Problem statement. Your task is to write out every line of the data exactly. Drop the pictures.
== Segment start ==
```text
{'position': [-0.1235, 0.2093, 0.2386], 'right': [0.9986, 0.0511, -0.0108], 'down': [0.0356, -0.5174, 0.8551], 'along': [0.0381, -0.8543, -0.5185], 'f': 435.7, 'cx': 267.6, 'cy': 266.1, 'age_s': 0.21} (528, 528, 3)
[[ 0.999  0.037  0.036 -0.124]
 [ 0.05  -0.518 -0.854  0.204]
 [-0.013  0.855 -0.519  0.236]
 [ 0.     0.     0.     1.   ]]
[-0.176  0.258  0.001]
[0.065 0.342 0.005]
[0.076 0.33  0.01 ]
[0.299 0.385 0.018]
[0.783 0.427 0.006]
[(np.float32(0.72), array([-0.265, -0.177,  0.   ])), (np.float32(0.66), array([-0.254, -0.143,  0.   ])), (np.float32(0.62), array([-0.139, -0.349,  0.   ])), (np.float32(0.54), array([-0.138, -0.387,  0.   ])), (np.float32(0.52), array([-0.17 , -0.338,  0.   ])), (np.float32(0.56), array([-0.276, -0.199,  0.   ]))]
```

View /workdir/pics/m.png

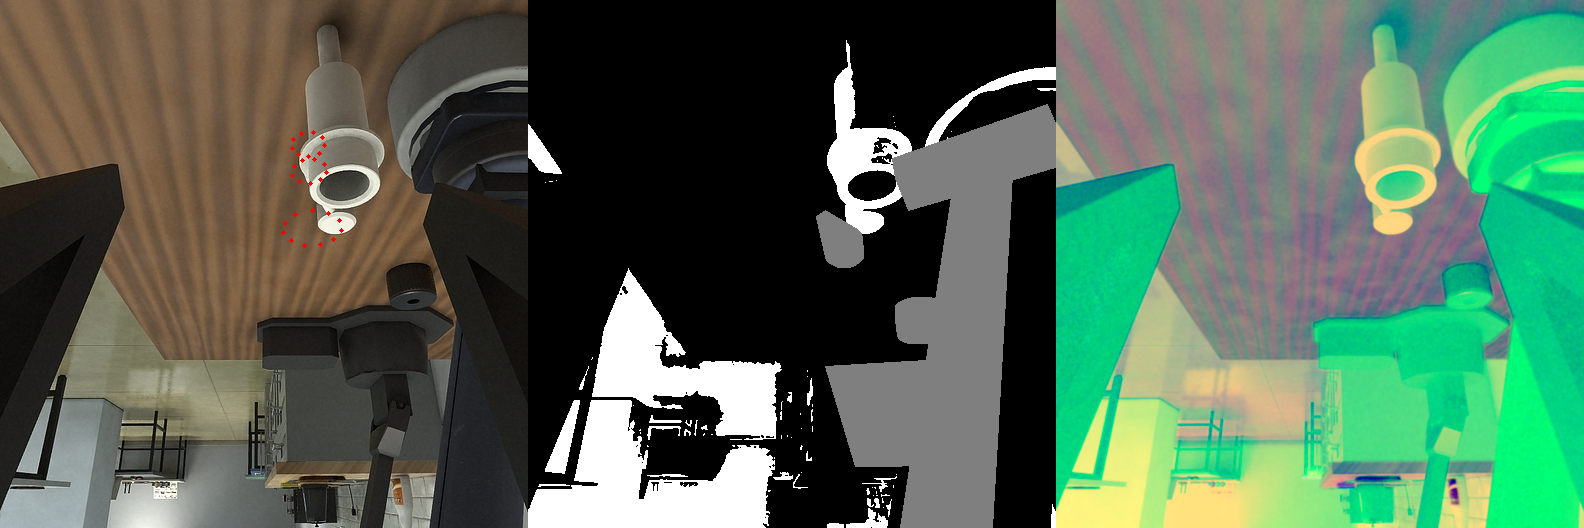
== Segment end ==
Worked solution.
```text
{'position': [-0.1235, 0.2093, 0.2386], 'right': [0.9986, 0.0511, -0.0108], 'down': [0.0356, -0.5174, 0.8551], 'along': [0.0381, -0.8543, -0.5185], 'f': 435.7, 'cx': 267.6, 'cy': 266.1, 'age_s': 0.21} (528, 528, 3)
[[ 0.999  0.037  0.036 -0.124]
 [ 0.05  -0.518 -0.854  0.204]
 [-0.013  0.855 -0.519  0.236]
 [ 0.     0.     0.     1.   ]]
[-0.176  0.258  0.001]
[0.065 0.342 0.005]
[0.076 0.33  0.01 ]
[0.299 0.385 0.018]
[0.783 0.427 0.006]
[(np.float32(0.72), array([-0.265, -0.177,  0.   ])), (np.float32(0.66), array([-0.254, -0.143,  0.   ])), (np.float32(0.62), array([-0.139, -0.349,  0.   ])), (np.float32(0.54), array([-0.138, -0.387,  0.   ])), (np.float32(0.52), array([-0.17 , -0.338,  0.   ])), (np.float32(0.56), array([-0.276, -0.199,  0.   ]))]
```

View /workdir/pics/m.png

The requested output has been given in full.